If I convert a pointer, to a reference, back to a pointer, am I guaranteed to get the original pointer back?

T x;
T* ptr1 = &x;
T& ref = *ptr1;
T* ptr2 = &ref;

Yes.


Full explanation on the initialisations

  • Per [expr.unary.op]/3.2, T* ptr1 = &x initializes ptr1 as a pointer to T pointing to the designated object (x).

The operand of the unary & operator shall be an lvalue of some type T. The result is a prvalue.
...
(3.2) Otherwise, the result has type “pointer to T” and points to the designated object ([intro.memory]) or function ([basic.compound]). If the operand names an explicit object member function ([dcl.fct]), the operand shall be a qualified-id.
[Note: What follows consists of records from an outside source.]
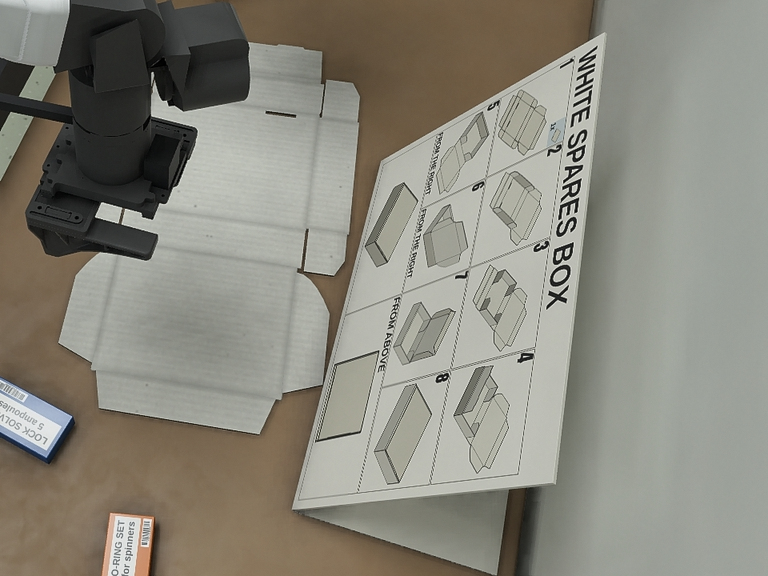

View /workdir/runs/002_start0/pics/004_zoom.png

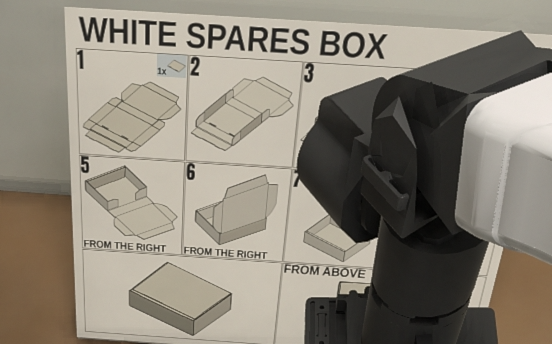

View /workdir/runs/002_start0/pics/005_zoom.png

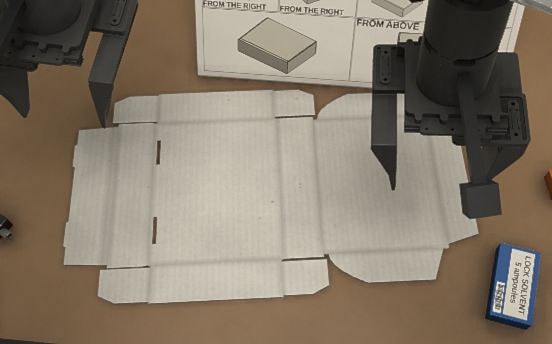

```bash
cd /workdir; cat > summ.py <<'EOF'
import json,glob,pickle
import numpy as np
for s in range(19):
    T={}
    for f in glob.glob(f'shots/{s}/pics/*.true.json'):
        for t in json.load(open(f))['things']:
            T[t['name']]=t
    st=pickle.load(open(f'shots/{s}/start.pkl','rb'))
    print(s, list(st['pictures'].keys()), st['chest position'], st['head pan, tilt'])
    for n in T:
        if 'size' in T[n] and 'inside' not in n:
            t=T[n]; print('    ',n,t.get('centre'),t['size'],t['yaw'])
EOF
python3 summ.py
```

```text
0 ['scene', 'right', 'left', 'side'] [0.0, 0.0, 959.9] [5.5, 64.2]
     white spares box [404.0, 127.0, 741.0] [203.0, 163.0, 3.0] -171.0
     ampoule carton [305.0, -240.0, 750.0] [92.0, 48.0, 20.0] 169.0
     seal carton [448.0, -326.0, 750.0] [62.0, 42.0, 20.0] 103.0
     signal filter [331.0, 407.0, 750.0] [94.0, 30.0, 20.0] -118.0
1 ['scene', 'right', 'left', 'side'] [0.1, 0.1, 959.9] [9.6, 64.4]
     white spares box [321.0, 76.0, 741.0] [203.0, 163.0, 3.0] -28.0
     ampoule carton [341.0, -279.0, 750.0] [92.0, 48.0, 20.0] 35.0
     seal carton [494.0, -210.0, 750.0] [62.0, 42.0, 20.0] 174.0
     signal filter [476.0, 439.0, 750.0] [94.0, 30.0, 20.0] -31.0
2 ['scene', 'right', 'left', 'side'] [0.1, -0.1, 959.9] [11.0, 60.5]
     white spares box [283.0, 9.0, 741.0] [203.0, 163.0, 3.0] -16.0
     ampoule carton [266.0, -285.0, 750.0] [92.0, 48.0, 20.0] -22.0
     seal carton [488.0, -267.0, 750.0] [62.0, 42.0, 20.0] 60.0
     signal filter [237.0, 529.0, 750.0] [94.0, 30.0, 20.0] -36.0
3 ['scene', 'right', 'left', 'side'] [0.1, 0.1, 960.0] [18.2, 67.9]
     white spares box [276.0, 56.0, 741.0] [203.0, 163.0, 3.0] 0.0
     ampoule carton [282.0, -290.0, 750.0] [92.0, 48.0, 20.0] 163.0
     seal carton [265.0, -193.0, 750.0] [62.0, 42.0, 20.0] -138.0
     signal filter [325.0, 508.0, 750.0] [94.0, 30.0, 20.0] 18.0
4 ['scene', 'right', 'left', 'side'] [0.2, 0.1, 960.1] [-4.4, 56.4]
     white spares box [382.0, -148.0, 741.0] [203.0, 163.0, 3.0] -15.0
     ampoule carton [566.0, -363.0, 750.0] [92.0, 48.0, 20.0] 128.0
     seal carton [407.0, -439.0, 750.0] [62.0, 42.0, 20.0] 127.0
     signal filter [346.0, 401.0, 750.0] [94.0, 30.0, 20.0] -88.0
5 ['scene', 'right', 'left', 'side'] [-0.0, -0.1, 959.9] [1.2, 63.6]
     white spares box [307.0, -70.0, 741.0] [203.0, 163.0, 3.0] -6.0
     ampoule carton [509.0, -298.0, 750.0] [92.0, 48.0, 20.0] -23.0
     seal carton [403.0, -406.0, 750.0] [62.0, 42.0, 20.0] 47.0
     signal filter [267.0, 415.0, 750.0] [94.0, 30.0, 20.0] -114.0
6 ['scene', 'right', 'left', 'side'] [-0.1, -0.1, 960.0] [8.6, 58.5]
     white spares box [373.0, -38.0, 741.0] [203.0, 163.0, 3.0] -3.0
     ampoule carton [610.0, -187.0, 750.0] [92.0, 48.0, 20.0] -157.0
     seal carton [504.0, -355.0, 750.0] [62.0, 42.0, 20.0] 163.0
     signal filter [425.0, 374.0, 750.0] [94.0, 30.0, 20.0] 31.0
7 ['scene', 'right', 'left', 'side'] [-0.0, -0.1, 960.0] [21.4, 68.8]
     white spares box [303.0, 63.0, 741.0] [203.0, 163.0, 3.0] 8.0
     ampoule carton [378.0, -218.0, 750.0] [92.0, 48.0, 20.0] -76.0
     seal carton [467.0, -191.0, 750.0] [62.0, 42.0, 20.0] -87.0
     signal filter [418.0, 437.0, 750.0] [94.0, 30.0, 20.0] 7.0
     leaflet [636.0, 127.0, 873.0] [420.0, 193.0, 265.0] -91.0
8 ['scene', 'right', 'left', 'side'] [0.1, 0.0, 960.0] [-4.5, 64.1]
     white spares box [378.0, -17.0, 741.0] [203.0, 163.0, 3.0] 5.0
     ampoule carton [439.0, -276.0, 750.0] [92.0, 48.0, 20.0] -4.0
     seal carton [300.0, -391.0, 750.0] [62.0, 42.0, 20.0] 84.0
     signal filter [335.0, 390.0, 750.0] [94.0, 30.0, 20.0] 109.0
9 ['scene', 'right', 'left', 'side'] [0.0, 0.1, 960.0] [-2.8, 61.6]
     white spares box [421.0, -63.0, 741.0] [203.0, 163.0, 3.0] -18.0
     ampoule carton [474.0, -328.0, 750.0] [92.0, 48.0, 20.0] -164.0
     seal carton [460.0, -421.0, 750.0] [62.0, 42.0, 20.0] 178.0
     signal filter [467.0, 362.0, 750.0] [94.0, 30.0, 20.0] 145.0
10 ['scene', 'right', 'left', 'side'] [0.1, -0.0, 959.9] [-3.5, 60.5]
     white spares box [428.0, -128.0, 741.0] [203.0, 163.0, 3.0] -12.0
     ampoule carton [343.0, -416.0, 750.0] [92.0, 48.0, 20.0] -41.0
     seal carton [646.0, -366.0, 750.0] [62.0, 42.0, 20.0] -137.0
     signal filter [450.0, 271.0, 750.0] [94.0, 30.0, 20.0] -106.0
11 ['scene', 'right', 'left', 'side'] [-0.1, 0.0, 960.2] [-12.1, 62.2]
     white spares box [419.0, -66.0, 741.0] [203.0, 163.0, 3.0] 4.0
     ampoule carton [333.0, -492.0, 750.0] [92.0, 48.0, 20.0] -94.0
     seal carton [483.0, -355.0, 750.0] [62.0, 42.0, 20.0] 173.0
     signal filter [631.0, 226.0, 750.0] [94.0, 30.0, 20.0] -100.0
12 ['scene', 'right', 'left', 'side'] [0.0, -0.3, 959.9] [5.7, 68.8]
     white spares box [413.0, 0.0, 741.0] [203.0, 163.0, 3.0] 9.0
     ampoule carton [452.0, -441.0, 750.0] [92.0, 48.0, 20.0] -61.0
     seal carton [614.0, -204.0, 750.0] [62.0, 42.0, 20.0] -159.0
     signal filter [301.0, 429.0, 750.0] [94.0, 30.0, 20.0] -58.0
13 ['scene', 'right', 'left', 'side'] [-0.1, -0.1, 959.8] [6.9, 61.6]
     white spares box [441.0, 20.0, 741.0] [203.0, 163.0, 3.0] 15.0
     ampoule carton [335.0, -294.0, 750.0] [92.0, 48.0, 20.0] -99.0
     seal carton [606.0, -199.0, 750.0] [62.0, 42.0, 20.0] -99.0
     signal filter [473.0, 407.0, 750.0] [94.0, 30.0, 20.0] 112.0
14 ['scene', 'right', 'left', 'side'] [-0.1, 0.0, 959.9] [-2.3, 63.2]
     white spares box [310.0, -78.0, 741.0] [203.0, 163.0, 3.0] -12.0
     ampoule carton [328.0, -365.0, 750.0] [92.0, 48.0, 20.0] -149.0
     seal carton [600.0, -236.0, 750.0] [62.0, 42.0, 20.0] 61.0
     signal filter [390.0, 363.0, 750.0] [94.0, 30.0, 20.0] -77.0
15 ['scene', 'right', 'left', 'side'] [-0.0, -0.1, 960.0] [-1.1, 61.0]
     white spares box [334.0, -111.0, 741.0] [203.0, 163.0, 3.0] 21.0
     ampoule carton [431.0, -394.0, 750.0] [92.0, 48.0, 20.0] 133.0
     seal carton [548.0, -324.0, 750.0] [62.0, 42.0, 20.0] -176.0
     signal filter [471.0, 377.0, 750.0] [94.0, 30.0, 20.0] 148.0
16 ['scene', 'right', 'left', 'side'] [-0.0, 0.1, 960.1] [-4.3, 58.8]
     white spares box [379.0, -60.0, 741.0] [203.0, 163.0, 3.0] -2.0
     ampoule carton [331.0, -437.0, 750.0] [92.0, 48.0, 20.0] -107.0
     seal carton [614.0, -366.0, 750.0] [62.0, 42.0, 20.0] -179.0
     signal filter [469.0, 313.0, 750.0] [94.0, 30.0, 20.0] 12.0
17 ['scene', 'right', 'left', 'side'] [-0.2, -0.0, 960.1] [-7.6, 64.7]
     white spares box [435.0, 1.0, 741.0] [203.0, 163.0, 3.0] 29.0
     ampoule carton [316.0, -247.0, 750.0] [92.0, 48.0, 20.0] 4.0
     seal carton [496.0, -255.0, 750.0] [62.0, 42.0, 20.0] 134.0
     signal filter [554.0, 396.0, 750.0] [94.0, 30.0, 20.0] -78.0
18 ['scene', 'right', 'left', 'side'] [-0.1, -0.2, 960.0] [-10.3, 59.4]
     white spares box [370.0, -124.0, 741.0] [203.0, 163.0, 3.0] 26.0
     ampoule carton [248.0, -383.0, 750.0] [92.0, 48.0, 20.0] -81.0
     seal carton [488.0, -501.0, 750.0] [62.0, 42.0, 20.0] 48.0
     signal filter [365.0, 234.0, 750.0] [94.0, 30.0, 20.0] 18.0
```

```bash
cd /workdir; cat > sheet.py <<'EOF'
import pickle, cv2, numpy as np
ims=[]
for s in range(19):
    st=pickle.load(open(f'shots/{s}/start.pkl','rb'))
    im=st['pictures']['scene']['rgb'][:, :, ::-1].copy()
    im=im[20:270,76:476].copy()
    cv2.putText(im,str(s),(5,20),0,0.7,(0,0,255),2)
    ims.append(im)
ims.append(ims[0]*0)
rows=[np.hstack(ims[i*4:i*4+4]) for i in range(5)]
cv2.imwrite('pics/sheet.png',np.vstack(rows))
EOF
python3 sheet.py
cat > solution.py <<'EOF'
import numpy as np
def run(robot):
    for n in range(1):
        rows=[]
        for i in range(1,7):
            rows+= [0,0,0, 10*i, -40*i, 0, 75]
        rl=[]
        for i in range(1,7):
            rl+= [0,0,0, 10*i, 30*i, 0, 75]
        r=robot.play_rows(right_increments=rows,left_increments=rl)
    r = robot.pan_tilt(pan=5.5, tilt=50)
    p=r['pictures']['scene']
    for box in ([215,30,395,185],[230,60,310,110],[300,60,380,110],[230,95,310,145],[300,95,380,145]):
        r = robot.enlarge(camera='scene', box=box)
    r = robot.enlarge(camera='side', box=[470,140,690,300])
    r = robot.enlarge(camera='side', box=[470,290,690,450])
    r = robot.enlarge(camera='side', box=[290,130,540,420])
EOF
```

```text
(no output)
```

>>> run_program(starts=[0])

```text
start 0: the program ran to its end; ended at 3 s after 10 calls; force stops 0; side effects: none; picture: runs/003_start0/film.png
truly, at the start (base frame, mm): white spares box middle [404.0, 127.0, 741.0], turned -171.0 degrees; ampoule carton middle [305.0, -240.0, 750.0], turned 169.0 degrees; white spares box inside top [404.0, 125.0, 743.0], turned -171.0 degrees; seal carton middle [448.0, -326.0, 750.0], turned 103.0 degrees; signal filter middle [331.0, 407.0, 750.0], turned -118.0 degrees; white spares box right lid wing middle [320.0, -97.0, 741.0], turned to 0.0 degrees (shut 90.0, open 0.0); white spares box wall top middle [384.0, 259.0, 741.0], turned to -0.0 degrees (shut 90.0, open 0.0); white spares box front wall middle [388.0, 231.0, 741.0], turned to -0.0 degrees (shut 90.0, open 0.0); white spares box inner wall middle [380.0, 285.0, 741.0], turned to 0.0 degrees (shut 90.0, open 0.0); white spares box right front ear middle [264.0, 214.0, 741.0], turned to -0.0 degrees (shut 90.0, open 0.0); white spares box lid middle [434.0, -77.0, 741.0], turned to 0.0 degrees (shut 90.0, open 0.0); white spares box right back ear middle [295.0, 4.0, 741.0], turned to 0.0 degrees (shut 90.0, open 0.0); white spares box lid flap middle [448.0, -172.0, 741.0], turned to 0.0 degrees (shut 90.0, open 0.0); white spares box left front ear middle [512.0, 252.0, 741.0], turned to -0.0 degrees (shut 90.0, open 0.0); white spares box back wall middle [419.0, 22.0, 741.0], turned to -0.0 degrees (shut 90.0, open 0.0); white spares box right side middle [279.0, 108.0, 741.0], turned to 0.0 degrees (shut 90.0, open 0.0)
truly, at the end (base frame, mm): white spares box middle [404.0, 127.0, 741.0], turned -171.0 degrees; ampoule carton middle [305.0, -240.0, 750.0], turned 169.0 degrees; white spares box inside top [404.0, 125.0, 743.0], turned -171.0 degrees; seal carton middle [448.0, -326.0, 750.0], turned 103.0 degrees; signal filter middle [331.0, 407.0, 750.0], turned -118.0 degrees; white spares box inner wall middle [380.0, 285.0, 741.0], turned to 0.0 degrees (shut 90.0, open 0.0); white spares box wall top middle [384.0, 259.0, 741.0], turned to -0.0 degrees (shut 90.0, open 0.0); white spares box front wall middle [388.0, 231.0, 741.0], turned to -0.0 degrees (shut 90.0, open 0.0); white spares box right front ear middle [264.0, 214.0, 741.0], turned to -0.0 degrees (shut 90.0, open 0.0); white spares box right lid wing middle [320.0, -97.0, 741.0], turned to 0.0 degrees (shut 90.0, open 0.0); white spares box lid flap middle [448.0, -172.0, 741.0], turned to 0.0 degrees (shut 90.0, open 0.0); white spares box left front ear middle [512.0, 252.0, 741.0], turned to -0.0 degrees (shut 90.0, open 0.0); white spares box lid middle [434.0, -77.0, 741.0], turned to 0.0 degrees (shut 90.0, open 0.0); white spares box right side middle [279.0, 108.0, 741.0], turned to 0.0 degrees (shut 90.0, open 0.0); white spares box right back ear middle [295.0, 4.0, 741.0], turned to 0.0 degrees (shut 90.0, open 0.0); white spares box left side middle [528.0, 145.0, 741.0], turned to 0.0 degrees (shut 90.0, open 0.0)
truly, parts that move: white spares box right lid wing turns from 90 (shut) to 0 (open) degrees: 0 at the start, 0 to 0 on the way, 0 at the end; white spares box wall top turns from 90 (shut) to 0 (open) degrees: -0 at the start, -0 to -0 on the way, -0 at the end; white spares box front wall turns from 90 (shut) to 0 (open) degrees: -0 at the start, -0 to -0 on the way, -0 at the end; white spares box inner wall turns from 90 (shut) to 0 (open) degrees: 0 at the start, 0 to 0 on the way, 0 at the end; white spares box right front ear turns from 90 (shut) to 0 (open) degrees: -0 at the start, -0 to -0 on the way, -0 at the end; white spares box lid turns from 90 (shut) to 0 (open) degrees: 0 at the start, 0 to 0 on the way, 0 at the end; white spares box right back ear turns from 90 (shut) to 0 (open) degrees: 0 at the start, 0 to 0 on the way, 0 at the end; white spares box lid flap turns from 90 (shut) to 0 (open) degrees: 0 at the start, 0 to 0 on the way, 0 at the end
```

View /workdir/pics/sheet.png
  • Per [expr.unary.op]/1 and [dcl.ref]/5, T& ref = *ptr1 initializes ref to refer to a valid object, namely x as *ptr1 performs indirection on ptr1 and yields an lvalue denoting the object to which ptr1 points, namely x.

[expr.unary.op]/1 The unary * operator performs indirection. Its operand shall be a prvalue of type “pointer to T”, where T is an object or function type. The operator yields an lvalue of type T denoting the object or function to which the operand points.

[dcl.ref]/5 A reference shall be initialized to refer to a valid object or function.

  • Finally, per [expr.unary.op]/3.2 again, T* ptr2 = &ref initializes ptr2 as a pointer to T pointing to the designated object (x).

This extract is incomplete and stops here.